Rote Politik der Anbiederung an ÖVP

„Dass sich die SPÖ für diese Idee von der Regierung kaufen und über den Tisch ziehen hat lassen und jetzt einen Tag nach der Zustimmung zum rechtswidrigen Impfzwang im Bundesrat ihr böses Erwachen hat, wundert niemanden. Dieser Regierung kann man nicht trauen, das müsste mittlerweile auch die SPÖ verstanden haben. Das zeigt aber auch die Schwäche der derzeitigen roten Führung, die nur noch eine Politik der Anbiederung an die ÖVP lebt, während ihr die Menschen längst egal sind“, so Schnedlitz in Richtung Sozialdemokraten.

Gescheiterte politische Schnapsideen

Der FPÖ-Generalsekretär forderte aber auch die Regierung auf, die Idee der Impflotterie sofort zu verwerfen. „Das ist keine seriöse Politik mehr und schädigt zudem die Steuerzahler. Die Regierung soll die Impflotterie am besten gleich gemeinsam mit der Impfpflicht in den Geschichtsbüchern gescheiterter politischer Schnapsideen begraben“, so Schnedlitz.
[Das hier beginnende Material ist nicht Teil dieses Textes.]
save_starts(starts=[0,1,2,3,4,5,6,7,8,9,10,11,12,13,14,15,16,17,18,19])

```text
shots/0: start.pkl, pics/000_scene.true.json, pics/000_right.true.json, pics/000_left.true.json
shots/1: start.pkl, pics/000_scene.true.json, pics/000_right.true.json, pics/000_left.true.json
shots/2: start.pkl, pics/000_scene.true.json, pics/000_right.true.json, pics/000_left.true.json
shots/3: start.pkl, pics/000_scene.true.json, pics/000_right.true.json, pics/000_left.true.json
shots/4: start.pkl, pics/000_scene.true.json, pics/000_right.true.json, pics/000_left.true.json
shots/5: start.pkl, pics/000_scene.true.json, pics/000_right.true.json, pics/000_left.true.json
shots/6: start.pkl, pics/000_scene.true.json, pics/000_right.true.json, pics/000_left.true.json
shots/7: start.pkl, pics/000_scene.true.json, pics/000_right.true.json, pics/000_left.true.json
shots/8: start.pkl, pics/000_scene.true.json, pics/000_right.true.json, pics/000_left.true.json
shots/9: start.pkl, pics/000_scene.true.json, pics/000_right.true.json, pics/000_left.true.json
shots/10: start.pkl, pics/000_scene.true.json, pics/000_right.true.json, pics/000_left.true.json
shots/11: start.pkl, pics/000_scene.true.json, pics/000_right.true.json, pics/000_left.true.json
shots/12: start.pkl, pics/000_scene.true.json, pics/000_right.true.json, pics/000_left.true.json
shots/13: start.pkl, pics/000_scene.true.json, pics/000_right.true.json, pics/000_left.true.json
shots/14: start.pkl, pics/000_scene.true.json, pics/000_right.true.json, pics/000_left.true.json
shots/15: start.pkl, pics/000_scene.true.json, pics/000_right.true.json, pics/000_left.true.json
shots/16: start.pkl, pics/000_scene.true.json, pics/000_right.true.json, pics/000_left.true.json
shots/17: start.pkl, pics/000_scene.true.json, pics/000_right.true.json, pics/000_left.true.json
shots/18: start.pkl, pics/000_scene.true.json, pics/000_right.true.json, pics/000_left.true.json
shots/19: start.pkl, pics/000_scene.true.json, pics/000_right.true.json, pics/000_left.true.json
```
SPÖ hat sich im Bundesrat vorführen lassen

„Die Bundesräte der SPÖ haben sich von ihrer Parteichefin im Bund und von den Regierungsparteien vorführen lassen. Der einzige Grund, weshalb die SPÖ im Bundesrat bei der Impfpflicht mehrheitlich mitgezogen ist - die von ÖVP und Grünen versprochene ORF-Impflotterie -, fällt nun weg. Sie wurden schlichtweg von den Regierungsparteien über den Tisch gezogen! Sie hätten wissen müssen, dass sich die ÖVP an keine Abmachungen hält“, so der freiheitliche Fraktionsvorsitzende im Bundesrat Christoph Steiner.
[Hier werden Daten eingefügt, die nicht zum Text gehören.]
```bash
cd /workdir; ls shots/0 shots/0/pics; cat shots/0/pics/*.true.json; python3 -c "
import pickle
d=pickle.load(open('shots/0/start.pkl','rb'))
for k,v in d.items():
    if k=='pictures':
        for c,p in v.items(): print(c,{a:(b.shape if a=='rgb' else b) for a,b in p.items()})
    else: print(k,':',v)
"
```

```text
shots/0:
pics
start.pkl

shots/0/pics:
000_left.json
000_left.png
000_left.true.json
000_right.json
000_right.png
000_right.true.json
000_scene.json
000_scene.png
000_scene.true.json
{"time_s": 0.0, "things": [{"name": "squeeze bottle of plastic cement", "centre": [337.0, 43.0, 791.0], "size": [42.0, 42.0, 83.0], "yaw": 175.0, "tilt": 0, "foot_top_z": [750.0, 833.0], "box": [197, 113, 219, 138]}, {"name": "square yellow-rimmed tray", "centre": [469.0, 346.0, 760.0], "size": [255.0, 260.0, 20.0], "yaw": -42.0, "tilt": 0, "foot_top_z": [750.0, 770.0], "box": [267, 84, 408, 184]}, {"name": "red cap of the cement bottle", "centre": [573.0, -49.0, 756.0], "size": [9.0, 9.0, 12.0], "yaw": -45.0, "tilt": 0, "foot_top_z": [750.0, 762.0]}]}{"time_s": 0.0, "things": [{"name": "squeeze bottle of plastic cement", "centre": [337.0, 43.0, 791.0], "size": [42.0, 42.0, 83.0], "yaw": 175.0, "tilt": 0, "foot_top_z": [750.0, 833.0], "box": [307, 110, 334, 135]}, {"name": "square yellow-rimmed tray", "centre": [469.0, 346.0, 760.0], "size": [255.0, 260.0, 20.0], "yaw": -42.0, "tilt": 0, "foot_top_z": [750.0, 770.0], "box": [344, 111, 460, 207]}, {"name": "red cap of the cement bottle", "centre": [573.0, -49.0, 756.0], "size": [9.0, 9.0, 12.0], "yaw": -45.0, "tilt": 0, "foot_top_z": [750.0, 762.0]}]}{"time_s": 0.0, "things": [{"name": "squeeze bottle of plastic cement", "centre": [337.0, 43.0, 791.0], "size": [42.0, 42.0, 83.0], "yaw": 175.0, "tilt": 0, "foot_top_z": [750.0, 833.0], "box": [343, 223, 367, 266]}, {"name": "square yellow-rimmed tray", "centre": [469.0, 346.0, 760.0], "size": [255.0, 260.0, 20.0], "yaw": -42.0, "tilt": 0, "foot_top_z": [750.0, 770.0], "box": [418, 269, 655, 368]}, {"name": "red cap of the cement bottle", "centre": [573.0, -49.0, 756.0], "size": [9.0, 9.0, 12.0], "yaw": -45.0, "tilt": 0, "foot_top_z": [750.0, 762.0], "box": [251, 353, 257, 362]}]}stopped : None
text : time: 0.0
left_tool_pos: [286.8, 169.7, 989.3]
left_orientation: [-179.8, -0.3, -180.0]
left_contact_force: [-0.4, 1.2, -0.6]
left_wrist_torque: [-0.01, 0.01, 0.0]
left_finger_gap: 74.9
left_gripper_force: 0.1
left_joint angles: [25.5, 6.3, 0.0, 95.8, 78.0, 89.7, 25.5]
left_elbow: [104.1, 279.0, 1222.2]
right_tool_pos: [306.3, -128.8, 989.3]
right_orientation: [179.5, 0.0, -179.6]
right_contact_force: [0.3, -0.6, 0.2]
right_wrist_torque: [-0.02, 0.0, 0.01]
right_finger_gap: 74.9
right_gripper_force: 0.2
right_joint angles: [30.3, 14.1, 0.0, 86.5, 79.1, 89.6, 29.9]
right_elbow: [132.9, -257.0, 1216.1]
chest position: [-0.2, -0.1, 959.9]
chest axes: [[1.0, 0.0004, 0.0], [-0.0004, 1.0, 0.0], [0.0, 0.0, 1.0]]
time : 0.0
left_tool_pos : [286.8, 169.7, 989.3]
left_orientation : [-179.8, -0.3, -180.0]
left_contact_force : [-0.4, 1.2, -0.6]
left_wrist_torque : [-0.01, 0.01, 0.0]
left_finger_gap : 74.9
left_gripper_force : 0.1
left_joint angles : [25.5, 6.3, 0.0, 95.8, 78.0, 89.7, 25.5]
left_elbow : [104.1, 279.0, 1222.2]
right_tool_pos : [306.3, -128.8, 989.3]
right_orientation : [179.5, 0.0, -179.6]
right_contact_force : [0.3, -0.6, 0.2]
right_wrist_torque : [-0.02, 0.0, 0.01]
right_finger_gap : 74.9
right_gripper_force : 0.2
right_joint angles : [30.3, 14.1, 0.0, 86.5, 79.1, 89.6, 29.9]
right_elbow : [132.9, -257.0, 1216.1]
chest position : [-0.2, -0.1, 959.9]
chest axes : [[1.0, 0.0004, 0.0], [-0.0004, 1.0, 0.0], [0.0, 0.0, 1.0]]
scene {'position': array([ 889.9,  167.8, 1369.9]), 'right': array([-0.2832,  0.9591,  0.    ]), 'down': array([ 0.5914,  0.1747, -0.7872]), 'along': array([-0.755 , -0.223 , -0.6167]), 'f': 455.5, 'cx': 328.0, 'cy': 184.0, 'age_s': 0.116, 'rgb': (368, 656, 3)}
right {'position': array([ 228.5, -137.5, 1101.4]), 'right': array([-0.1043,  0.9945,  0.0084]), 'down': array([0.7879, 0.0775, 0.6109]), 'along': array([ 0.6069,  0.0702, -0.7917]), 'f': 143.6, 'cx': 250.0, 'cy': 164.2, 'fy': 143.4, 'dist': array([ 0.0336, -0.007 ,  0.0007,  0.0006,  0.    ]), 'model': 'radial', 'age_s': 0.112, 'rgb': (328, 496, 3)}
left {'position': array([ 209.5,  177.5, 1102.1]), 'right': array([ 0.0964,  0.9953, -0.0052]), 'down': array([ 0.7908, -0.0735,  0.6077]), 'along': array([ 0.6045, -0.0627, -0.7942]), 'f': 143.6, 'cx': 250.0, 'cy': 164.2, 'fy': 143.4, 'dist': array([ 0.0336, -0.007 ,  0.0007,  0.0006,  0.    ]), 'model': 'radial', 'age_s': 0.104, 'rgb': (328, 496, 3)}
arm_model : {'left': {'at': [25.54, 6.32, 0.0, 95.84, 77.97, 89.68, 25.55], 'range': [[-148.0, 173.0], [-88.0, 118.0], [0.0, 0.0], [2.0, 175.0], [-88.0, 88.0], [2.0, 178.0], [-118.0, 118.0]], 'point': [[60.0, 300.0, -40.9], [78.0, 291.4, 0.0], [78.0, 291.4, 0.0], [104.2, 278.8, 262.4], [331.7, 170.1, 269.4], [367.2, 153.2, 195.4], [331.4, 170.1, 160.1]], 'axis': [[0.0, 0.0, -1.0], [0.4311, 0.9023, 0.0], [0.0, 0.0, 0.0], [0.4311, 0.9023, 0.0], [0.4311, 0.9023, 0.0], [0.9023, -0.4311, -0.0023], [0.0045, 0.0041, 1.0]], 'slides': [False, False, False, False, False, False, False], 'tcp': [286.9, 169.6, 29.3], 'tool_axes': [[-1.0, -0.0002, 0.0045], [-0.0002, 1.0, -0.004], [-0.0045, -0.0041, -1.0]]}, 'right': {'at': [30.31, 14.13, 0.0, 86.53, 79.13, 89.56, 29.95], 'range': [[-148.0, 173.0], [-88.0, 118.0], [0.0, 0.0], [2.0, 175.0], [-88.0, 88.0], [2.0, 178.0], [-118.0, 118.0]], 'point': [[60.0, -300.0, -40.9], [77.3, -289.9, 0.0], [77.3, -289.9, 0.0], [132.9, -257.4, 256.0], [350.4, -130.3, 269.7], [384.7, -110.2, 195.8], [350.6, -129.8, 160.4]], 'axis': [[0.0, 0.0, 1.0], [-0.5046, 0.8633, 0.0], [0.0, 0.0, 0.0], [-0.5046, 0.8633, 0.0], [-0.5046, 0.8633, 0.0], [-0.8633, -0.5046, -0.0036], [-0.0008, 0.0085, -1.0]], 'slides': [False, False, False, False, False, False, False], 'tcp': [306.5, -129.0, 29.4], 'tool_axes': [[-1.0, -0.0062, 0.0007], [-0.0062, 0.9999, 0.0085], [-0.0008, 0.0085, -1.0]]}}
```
Mit Impfpflicht braucht es keine Anreize zur Impfung mehr

Es sei wohl auch an Ironie nicht zu übertreffen, wenn sich SPÖ-Vizeklubchef Jörg Leichtfried lautstark über das Scheitern der von ÖVP und Grünen initiierten Impflotterie beschwere. „Leichtfried dürfte wohl nicht erkannt haben, dass es mit dem von der SPÖ unterstützten Impfzwang keinerlei Anreiz für die Impfung mehr bedarf. Er und seine Genossen haben freudig dem verfassungsfeindlichen und menschenunwürdigen Gesetz zugestimmt“, führte Steiner weiter aus.
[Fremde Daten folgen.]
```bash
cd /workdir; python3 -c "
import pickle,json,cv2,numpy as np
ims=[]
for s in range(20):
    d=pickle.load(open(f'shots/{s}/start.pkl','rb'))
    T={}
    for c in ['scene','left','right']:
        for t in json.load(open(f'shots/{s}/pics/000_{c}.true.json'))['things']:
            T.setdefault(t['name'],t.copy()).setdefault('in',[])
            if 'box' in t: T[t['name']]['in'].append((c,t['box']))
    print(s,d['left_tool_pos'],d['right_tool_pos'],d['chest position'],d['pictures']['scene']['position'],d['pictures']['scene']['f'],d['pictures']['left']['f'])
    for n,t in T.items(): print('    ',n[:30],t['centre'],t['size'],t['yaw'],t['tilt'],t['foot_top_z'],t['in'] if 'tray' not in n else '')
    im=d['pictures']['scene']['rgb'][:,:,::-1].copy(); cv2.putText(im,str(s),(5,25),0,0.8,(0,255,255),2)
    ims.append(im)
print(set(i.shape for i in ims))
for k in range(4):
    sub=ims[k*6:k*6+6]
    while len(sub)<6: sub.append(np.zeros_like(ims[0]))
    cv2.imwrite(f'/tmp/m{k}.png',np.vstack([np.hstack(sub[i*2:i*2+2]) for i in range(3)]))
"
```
Nun gibt es ein "Jaukerl" nach dem anderen

„Dieses Gesudere ist nicht nur unerträglich, sondern auch scheinheilig. Leichtfried darf sich nun, wie jeder Österreicher, in das Impf-Abo einfügen und sich peu á peu ein 'Jaukerl' nach dem anderen holen, da braucht es keine Anreize mehr, denn das Nichtbefolgen des Impfzwangs ist mit Strafe bedroht. Das dürfte allerdings der SPÖ-Vize nicht verstanden haben. Nur wir Freiheitlichen werden nicht müde, gegen dieses unsägliche Gesetz weiter anzukämpfen“, erklärte der FPÖ-Bundesrat.